Dominant largement ses comparses, Jasmine Roy fait l’étalage d’une classe vocale intacte avec les années, trouvant toujours le ton juste pour incarner ses différents personnages. Comme l’an passé dans Company (un spectacle toujours en tournée et à ne manquer sous aucun prétexte), elle bouleverse par son sens de la déclamation et du swing, sans parler de ses qualités théâtrales, d’un aplomb désarmant. On ne peut malheureusement pas en dire autant d’Olivier Breitman, qui outre plusieurs trous de mémoire en début de représentation paraît curieusement peu concerné par les événements. Seuls ses graves superbes séduisent par endroits, nous consolant quelque peu des difficultés précitées. Kelly Mathieson montre davantage de présence scénique, autour d’une musicalité parfaite sur toute la tessiture, à l’exception d’aigus en force.
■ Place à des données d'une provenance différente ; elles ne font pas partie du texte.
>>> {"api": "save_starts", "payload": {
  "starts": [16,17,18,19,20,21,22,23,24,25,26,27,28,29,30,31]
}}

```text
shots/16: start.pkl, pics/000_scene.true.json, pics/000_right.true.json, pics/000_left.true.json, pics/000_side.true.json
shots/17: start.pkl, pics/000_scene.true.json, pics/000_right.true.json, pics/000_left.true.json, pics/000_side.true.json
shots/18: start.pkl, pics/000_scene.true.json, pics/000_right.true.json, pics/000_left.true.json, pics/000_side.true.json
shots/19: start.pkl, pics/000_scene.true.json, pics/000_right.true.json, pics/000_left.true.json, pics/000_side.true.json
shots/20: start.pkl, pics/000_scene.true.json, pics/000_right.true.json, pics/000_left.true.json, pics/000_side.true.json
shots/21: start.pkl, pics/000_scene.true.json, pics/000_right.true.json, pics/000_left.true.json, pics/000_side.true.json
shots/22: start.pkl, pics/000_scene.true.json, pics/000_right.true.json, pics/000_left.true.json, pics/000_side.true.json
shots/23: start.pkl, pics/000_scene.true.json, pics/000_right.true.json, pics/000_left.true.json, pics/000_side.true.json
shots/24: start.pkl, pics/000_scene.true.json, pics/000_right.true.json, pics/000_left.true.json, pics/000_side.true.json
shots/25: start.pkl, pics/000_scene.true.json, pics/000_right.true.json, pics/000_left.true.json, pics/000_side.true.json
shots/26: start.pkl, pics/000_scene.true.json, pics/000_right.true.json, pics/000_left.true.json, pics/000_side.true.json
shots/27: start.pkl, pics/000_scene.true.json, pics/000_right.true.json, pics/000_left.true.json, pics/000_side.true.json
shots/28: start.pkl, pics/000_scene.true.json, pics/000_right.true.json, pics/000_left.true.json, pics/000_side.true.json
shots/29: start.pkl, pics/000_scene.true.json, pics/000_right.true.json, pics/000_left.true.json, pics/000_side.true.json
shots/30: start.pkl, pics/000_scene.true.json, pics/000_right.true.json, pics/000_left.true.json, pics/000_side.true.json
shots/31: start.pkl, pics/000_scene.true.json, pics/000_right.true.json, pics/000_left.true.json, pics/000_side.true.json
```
La prestation de Dov Milstein souffle quant à elle le chaud et le froid, du fait d’un médium trop discret et d’un style parfois trop mélodramatique. Fort heureusement, son émission se fait plus puissante en pleine voix, laissant découvrir un timbre magnifique. Enfin, Sinan Bertrand complète cette distribution avec une interprétation très solide au niveau vocal, faisant la preuve de ses progrès considérables en la matière, après une première partie de carrière essentiellement dévolue au théâtre.